Через мгновение Нижата вылетел на двор.
– Боярин велел, чтобы домой шла. Да чтоб ты ей провожатых дал, а то темно уже, – обратился он к седобородому вою.
– Как домой! – ахнула Агафья. – Никуда я не пойду! – Она толкнула с дороги парня и, подобрав поневу, побежала к двери.
– Стой! Не велено туда... – кинулся было за ней Нижатка, но старый вой схватил его за рукав.
– Оставь, не видишь, боярыня наша пришла мужа утешать.
[1] – Убрус – платок, покрывало, здесь головной убор.
4.
Навалившись плечом, Агафья с грохотом распахнула тяжелую дверь и влетела на середину горницы. Тяжело дыша, она огляделась. Комнату освещали две тусклые лучины и тлеющие головешки очага. С лежанок вдоль стены на нее смотрели заспанные удивленные лица. Дружинники разглядывали райскую птицу, впорхнувшую в закопченную пыльную избу.
Прямо перед девушкой на широкой лавке сидел Демьян и шерстяной тряпицей чистил меч. Это был он и не он вовсе. Как будто любимый повзрослел сразу на несколько лет. Черты лица заострились, под глазами залегли черные тени, а сами очи блестели каким-то злым лихорадочным светом. Этот новый незнакомый Демьян пугал, от него веяло холодом. Оба молчали.

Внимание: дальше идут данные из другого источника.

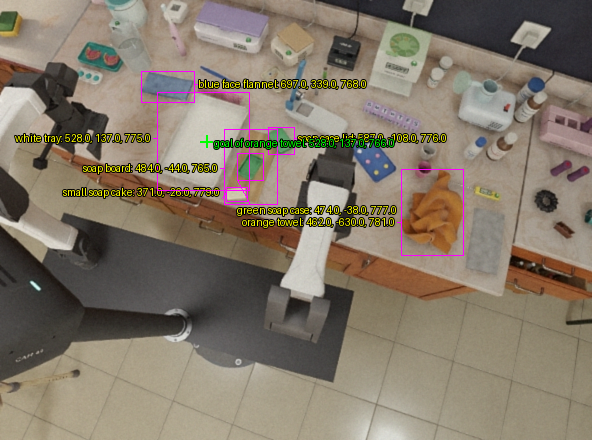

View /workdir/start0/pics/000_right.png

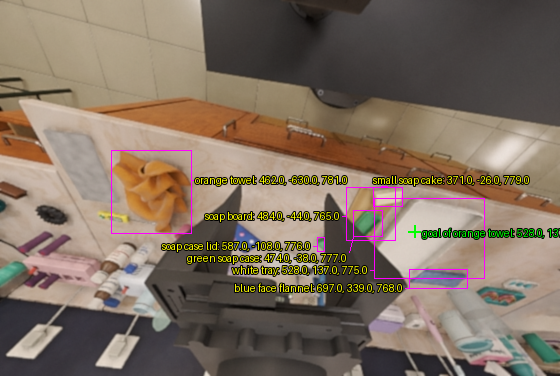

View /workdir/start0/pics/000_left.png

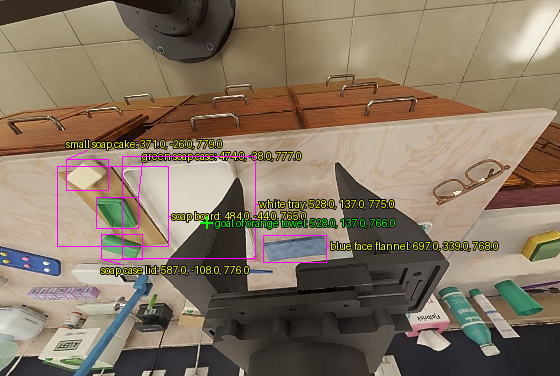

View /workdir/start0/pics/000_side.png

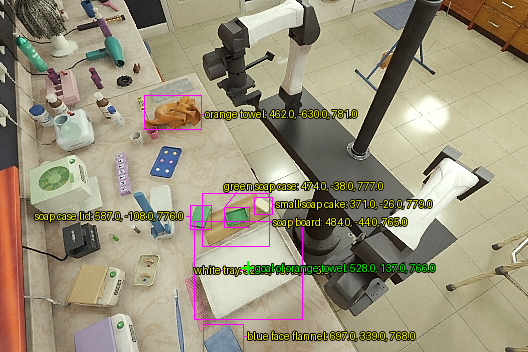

Вои стали поспешно сползать с лавок и крадучись выбираться на двор, последний тихо прикрыл за собой дверь. Демьян и Агафья остались одни.
– Иди домой, – устало сказал парень, откладывая меч.
Дева молчала, в широко распахнутых глазах плясал огонек лучины.
– Иди домой! – жестче повторил Демьян.
Агаша не сдвинулась.
– Прав был твой отец, во всем прав, а я слушать не хотел... Да пойми, я сейчас всех ненавижу, всех! Татар ненавижу, князей своих ненавижу, батюшку твоего за прозорливость его тоже ненавижу, а себя больше всех... гадко мне...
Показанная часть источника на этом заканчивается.